Principal component analysis for automatic extraction of solid-state kinetics from combined in situ experiments

Abstract

Solid-state reactivity is often studied by in situ experiments with a multi-technique approach, where complementarity of different probes is exploited. In situ data are usually analysed using a complex protocol: first the reaction model most suited to describe the specific solid-state reaction is chosen, second the reaction coordinate is obtained from the data, the order of reaction is then calculated by applying a specific kinetic equation, and finally kinetic parameters are obtained with an Arrhenius plot. The approach is both time consuming and subject to errors due to the arbitrariness of extraction of the reaction coordinate, typically from individual peak intensity variations during the reaction.

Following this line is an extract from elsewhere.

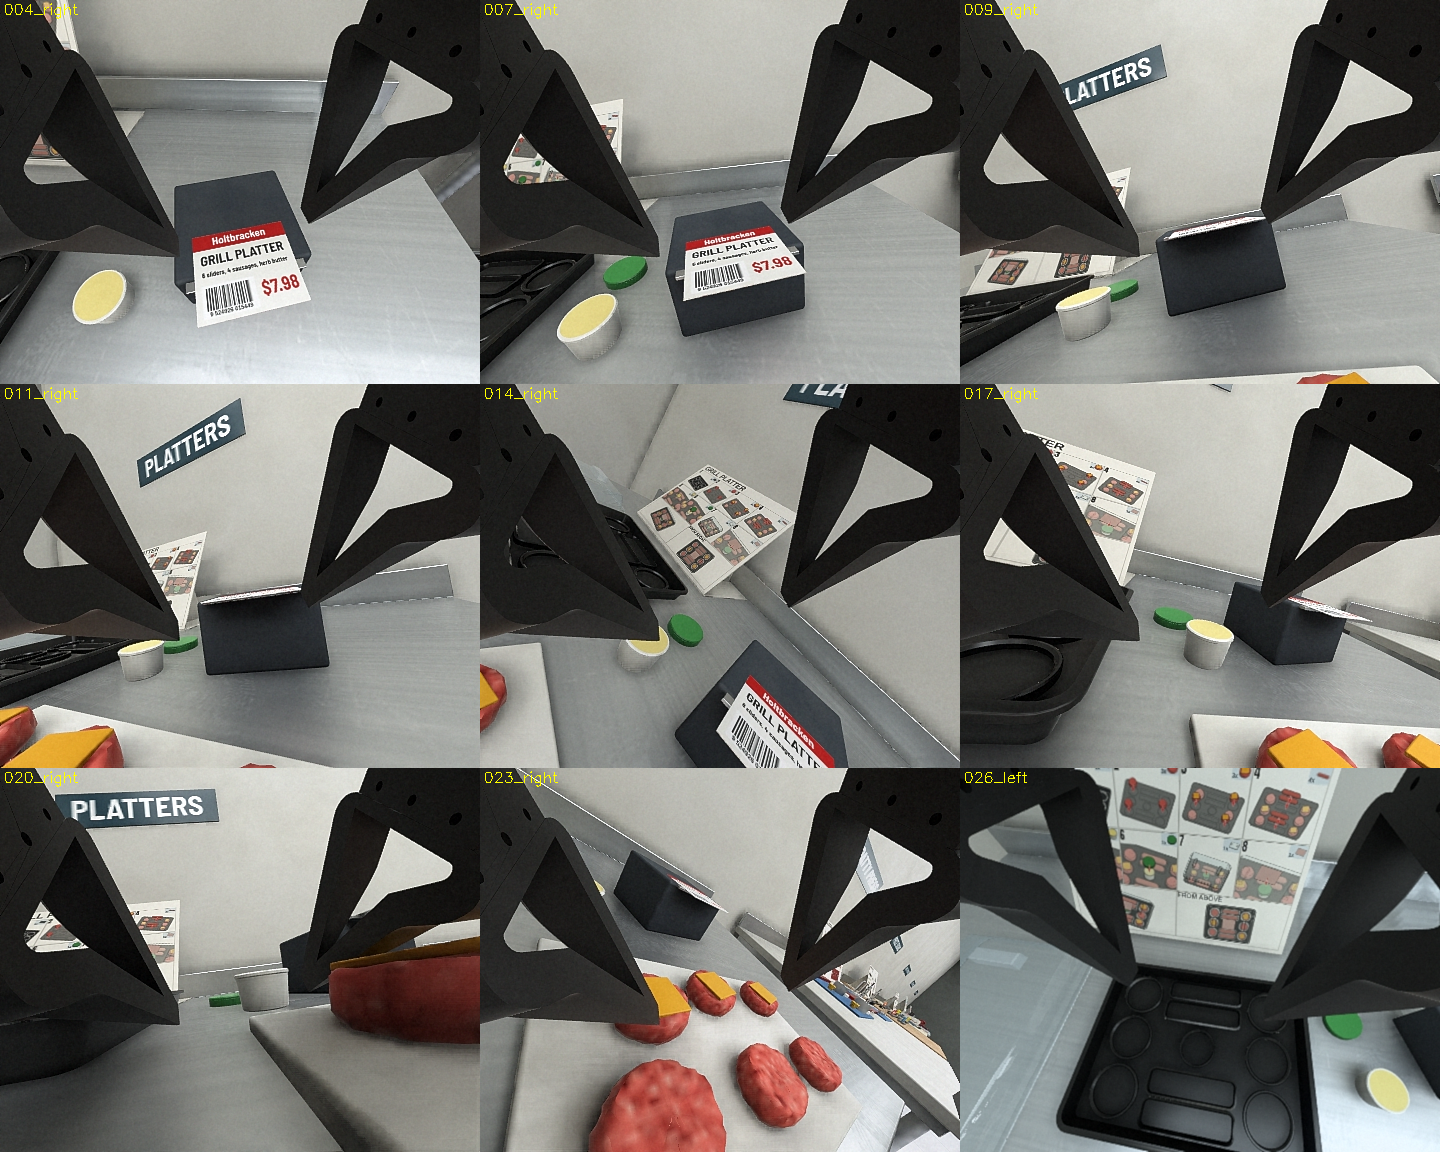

In addition, application of the different kinetic equations to obtain the best fitting one is tedious and no general method to select the best model with an unbiased approach is available. Here we propose a new procedure based on principal component analysis to get kinetic information from in situ data, which simplifies and speeds up the process of kinetic parameter calculation from a three- to a two- or even a one-step form, reaching a high degree of automation and the ability to manage the huge amount of data produced by in situ multi-technique experiments. The new approach treats data as a whole, without biases introduced by manual methods of obtaining the reaction coordinate by peak intensity evaluation from individual patterns typical of the traditional approach. The procedure is described in its theoretical framework and applied to the formation of a molecular complex, monitored by in situ X-ray powder diffraction and Raman measurements.